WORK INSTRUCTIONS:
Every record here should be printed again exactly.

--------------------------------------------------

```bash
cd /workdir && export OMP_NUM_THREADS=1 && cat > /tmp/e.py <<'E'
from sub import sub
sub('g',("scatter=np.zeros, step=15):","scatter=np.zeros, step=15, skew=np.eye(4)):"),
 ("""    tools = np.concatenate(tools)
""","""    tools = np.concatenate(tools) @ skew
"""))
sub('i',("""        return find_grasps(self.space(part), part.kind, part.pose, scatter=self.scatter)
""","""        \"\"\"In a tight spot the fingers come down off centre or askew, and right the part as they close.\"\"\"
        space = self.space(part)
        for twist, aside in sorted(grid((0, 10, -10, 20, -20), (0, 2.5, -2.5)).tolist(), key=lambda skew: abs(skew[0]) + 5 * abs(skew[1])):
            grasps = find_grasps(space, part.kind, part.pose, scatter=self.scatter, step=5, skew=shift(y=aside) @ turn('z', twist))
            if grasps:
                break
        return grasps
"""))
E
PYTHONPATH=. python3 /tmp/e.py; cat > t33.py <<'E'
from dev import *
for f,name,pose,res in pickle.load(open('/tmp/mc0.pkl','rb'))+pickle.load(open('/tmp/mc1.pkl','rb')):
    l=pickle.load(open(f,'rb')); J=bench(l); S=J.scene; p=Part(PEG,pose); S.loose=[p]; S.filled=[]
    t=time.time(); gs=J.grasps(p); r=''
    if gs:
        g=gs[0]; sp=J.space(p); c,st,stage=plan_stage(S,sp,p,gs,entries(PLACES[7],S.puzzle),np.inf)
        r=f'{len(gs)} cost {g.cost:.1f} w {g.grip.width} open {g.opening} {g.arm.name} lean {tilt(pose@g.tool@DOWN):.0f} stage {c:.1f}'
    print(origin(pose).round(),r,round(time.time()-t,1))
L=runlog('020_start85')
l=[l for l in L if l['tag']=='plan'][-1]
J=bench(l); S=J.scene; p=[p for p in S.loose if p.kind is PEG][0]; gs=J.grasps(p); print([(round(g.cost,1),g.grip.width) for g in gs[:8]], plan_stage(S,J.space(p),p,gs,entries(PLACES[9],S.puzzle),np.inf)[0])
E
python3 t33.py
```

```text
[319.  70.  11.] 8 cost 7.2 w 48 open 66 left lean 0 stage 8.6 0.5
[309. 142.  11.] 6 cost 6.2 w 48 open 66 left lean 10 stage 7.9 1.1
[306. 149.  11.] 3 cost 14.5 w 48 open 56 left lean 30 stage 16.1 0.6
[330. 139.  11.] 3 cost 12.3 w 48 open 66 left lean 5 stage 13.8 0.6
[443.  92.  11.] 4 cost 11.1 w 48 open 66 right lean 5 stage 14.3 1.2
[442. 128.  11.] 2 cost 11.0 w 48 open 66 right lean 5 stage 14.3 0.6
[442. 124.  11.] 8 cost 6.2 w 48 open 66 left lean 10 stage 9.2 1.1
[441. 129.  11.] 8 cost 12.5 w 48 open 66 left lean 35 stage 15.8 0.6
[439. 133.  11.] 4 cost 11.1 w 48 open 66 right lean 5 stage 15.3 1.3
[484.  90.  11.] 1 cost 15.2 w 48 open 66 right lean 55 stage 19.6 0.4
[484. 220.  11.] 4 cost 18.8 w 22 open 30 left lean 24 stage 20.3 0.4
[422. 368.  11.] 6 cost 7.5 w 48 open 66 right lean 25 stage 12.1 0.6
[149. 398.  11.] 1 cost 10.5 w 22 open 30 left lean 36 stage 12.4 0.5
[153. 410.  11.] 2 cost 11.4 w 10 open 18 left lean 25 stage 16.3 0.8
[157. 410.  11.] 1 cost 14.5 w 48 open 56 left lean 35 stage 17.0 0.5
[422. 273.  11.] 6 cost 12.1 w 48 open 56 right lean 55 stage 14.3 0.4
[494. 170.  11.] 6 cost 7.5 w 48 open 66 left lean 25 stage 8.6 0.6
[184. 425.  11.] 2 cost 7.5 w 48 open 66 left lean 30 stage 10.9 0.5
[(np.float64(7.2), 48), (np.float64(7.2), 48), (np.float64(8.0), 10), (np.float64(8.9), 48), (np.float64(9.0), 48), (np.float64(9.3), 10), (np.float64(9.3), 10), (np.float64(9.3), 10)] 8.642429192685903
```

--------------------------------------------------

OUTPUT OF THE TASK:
```bash
cd /workdir && export OMP_NUM_THREADS=1 && cat > /tmp/e.py <<'E'
from sub import sub
sub('g',("scatter=np.zeros, step=15):","scatter=np.zeros, step=15, skew=np.eye(4)):"),
 ("""    tools = np.concatenate(tools)
""","""    tools = np.concatenate(tools) @ skew
"""))
sub('i',("""        return find_grasps(self.space(part), part.kind, part.pose, scatter=self.scatter)
""","""        \"\"\"In a tight spot the fingers come down off centre or askew, and right the part as they close.\"\"\"
        space = self.space(part)
        for twist, aside in sorted(grid((0, 10, -10, 20, -20), (0, 2.5, -2.5)).tolist(), key=lambda skew: abs(skew[0]) + 5 * abs(skew[1])):
            grasps = find_grasps(space, part.kind, part.pose, scatter=self.scatter, step=5, skew=shift(y=aside) @ turn('z', twist))
            if grasps:
                break
        return grasps
"""))
E
PYTHONPATH=. python3 /tmp/e.py; cat > t33.py <<'E'
from dev import *
for f,name,pose,res in pickle.load(open('/tmp/mc0.pkl','rb'))+pickle.load(open('/tmp/mc1.pkl','rb')):
    l=pickle.load(open(f,'rb')); J=bench(l); S=J.scene; p=Part(PEG,pose); S.loose=[p]; S.filled=[]
    t=time.time(); gs=J.grasps(p); r=''
    if gs:
        g=gs[0]; sp=J.space(p); c,st,stage=plan_stage(S,sp,p,gs,entries(PLACES[7],S.puzzle),np.inf)
        r=f'{len(gs)} cost {g.cost:.1f} w {g.grip.width} open {g.opening} {g.arm.name} lean {tilt(pose@g.tool@DOWN):.0f} stage {c:.1f}'
    print(origin(pose).round(),r,round(time.time()-t,1))
L=runlog('020_start85')
l=[l for l in L if l['tag']=='plan'][-1]
J=bench(l); S=J.scene; p=[p for p in S.loose if p.kind is PEG][0]; gs=J.grasps(p); print([(round(g.cost,1),g.grip.width) for g in gs[:8]], plan_stage(S,J.space(p),p,gs,entries(PLACES[9],S.puzzle),np.inf)[0])
E
python3 t33.py
```

```text
[319.  70.  11.] 8 cost 7.2 w 48 open 66 left lean 0 stage 8.6 0.5
[309. 142.  11.] 6 cost 6.2 w 48 open 66 left lean 10 stage 7.9 1.1
[306. 149.  11.] 3 cost 14.5 w 48 open 56 left lean 30 stage 16.1 0.6
[330. 139.  11.] 3 cost 12.3 w 48 open 66 left lean 5 stage 13.8 0.6
[443.  92.  11.] 4 cost 11.1 w 48 open 66 right lean 5 stage 14.3 1.2
[442. 128.  11.] 2 cost 11.0 w 48 open 66 right lean 5 stage 14.3 0.6
[442. 124.  11.] 8 cost 6.2 w 48 open 66 left lean 10 stage 9.2 1.1
[441. 129.  11.] 8 cost 12.5 w 48 open 66 left lean 35 stage 15.8 0.6
[439. 133.  11.] 4 cost 11.1 w 48 open 66 right lean 5 stage 15.3 1.3
[484.  90.  11.] 1 cost 15.2 w 48 open 66 right lean 55 stage 19.6 0.4
[484. 220.  11.] 4 cost 18.8 w 22 open 30 left lean 24 stage 20.3 0.4
[422. 368.  11.] 6 cost 7.5 w 48 open 66 right lean 25 stage 12.1 0.6
[149. 398.  11.] 1 cost 10.5 w 22 open 30 left lean 36 stage 12.4 0.5
[153. 410.  11.] 2 cost 11.4 w 10 open 18 left lean 25 stage 16.3 0.8
[157. 410.  11.] 1 cost 14.5 w 48 open 56 left lean 35 stage 17.0 0.5
[422. 273.  11.] 6 cost 12.1 w 48 open 56 right lean 55 stage 14.3 0.4
[494. 170.  11.] 6 cost 7.5 w 48 open 66 left lean 25 stage 8.6 0.6
[184. 425.  11.] 2 cost 7.5 w 48 open 66 left lean 30 stage 10.9 0.5
[(np.float64(7.2), 48), (np.float64(7.2), 48), (np.float64(8.0), 10), (np.float64(8.9), 48), (np.float64(9.0), 48), (np.float64(9.3), 10), (np.float64(9.3), 10), (np.float64(9.3), 10)] 8.642429192685903
```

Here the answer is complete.